The reliability of ternary liquid–liquid equilibrium tie-lines was checked using the Hand (Equation (8)) and Othmer–Tobias (Equation (9)) correlations, which are expressed below.

$$ln\frac{x_2^{″}}{x_3^{″}}=a\left(ln\frac{x_3^{″}}{x_1^{\prime }}\right)+b$$

(8)

$$ln\frac{1-x_3^{″}}{x_3^{″}}=c\left(ln\frac{1-x_1^{″}}{x_1^{\prime }}\right)+d$$

(9)

For the Hand correlation, $x_2^{″}$, $x_3^{″}$ and $x_1^{\prime }$ correspond to the mass composition of phenol in the raffinate phase, the molar composition of heptane or toluene in the raffinate phase, and the mass composition of DES in the extract phase, respectively. For the Othmer–Tobias correlation, $x_1^{″}$ corresponds to the mass composition of DES in the raffinate phase, and the constants a, b, c and d are the fitting parameters. The linear regression data and fitting parameters for both correlations are displayed in

Table 5. Linear regression data and fitting parameters of Hand and Othmer–Tobias correlation for the ternary LLE system.

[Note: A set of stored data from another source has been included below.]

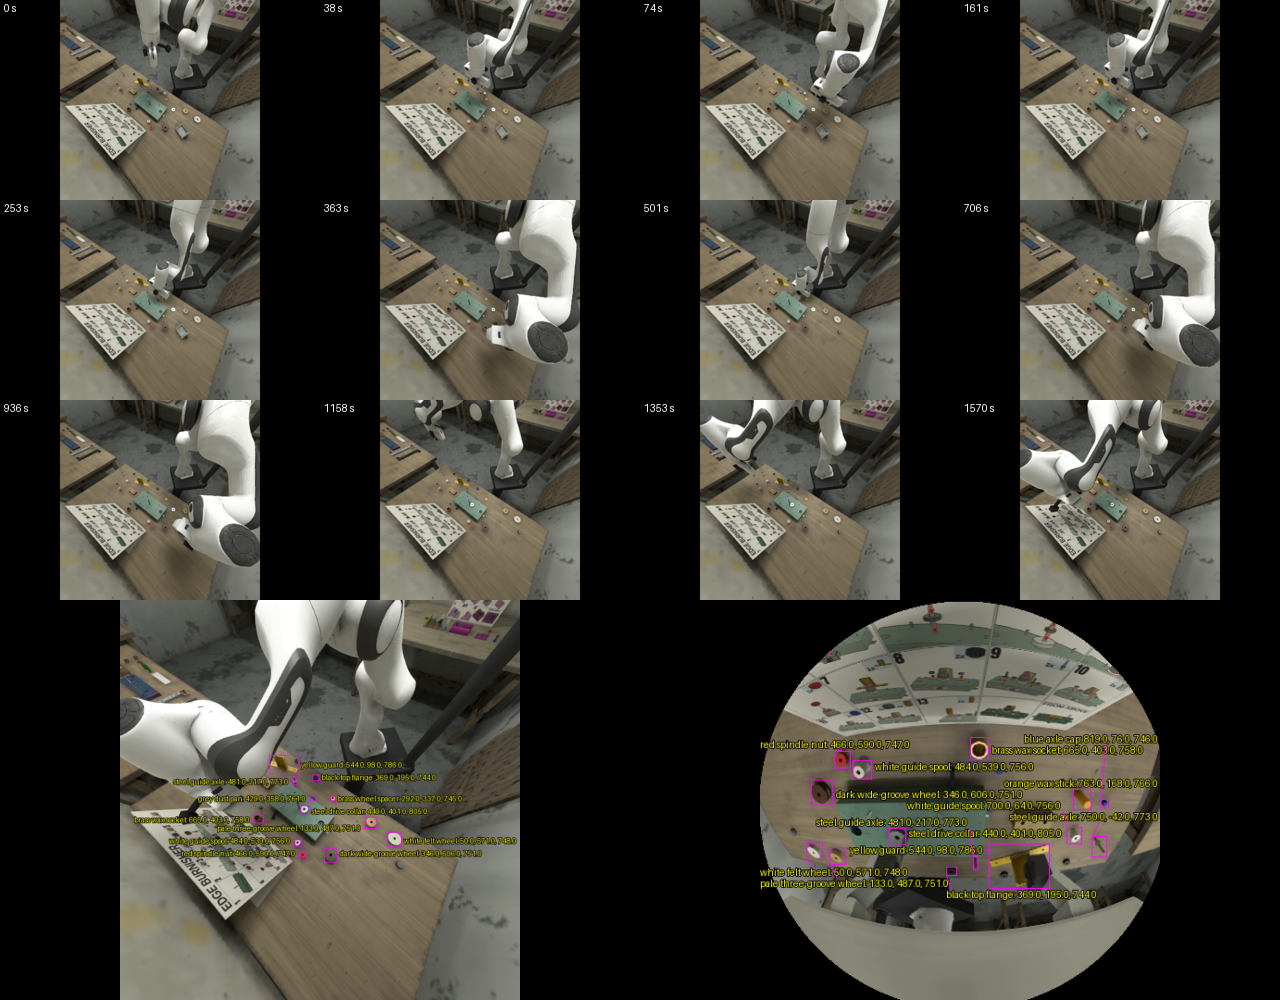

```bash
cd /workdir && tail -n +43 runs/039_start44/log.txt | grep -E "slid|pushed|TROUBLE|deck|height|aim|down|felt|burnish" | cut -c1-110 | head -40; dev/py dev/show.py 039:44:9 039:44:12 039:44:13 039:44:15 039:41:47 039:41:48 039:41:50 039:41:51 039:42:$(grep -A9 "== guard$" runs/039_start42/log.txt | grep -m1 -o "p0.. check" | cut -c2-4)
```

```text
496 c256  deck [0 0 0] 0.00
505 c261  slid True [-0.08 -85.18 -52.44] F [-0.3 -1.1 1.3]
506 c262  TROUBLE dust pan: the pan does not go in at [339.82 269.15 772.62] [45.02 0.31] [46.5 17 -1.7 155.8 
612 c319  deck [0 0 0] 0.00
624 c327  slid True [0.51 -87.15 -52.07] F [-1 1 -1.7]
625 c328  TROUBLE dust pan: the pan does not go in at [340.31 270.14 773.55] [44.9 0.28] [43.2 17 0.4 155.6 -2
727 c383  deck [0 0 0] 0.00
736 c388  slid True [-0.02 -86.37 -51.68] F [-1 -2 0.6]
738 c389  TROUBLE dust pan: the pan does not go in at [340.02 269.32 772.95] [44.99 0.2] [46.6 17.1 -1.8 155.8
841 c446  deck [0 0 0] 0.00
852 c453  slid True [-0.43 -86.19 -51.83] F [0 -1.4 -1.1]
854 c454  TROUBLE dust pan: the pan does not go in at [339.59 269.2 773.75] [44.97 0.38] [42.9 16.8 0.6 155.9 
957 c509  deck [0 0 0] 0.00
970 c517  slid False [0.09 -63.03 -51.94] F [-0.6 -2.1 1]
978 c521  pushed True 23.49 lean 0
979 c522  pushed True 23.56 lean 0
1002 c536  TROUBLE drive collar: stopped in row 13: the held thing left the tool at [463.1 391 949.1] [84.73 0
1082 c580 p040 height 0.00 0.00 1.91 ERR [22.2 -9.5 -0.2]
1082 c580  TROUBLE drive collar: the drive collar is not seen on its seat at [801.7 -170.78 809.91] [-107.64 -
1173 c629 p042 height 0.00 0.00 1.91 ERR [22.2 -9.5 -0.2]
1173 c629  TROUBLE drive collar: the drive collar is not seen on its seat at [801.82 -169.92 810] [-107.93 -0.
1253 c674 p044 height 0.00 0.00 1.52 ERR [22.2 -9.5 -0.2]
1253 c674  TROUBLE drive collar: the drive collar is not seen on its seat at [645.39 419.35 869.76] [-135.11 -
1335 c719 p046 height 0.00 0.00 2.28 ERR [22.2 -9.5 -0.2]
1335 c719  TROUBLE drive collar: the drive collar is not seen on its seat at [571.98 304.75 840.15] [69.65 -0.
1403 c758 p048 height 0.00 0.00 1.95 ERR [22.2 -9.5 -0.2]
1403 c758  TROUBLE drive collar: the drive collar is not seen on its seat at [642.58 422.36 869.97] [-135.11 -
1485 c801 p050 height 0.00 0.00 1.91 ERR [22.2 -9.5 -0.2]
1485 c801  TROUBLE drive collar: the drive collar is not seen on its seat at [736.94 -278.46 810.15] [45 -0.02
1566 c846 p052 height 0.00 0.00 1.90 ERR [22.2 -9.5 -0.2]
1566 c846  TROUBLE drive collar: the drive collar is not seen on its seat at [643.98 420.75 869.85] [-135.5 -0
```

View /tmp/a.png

Ternary System	Hand			Othmer-Tobias
	a	b	R2	c	d	R2
MTPPBr/EG (1:3) + phenol + toluene	1.046	−4.684	0.998	1.257	−5.144	0.995
MTPPBr/EG (1:3) + phenol + heptane	0.533	−7.714	0.923	0.535	−7.720	0.926
ChCl/MEA (1:5) + phenol + toluene	1.523	−3.243	0.978	1.856	−3.189	0.989
ChCl/MEA (1:5) + phenol + heptane	0.453	−5.505	0.957	0.452	−5.507	0.957

. Both correlations show a linear regression >0.9.

5. Conclusions

In this work, two DESs, MTPPBr/EG and ChCl/MEA, were synthesized at a molar ratio of 1:3 and 1:5, respectively. These DESs were used for the liquid–liquid extraction of phenolic compounds from pyrolysis oil. The ability of the synthesized DESs to selectively extract phenol from model oil were demonstrated as it was possible to extract a large amount of phenol in a single extraction stage, based on the high values of distribution ratio reported from the LLE experiments. To investigate the effectiveness of ammonium- and phosphonium-based DESs in the extraction of phenol from model pyrolysis oil, LLE data of ternary systems were acquired experimentally at 298.15 K and 101 kPa pressure. In the removal of phenol from toluene, ChCl/MEA (1:5) exhibited higher selectivity values than MTPPBr/EG (1:3). This could be due to the fact that the toluene content in the extract phase was higher in the ternary systems containing MTPPBr/EG (1:3) than in the systems containing ChCl/MEA (1:5). Although MTPPBr/EG (1:3) had a higher distribution coefficient for phenolic compounds, it also had a more favorable interaction with toluene compared to ChCl/MEA (1:5). Furthermore, the DESs were not found in the raffinate phase, which showed no cross-contamination. In addition, the performance of COSMO-RS was evaluated, and it was observed that COSMO-RS is a reliable tool for predicting the thermodynamic properties of molecules, such as the activity coefficient at infinite dilution, as well as for screening a wide variety of DESs. This prediction is in qualitative and quantitative agreement with the experimental results. The σ-profile and σ-potential are also useful for explaining the interaction of DESs with phenolic compounds. From the σ-profile and σ-potential generated, it was shown that the DES had good intermolecular interaction with phenol due to the hydrogen bonding, allowing phenol to be extracted. The DES also had high polarity compared to the model oil. All in all, the DES selected via COSMO-RS prediction proved to be a good solvent for efficiently extracting phenol from the model oil.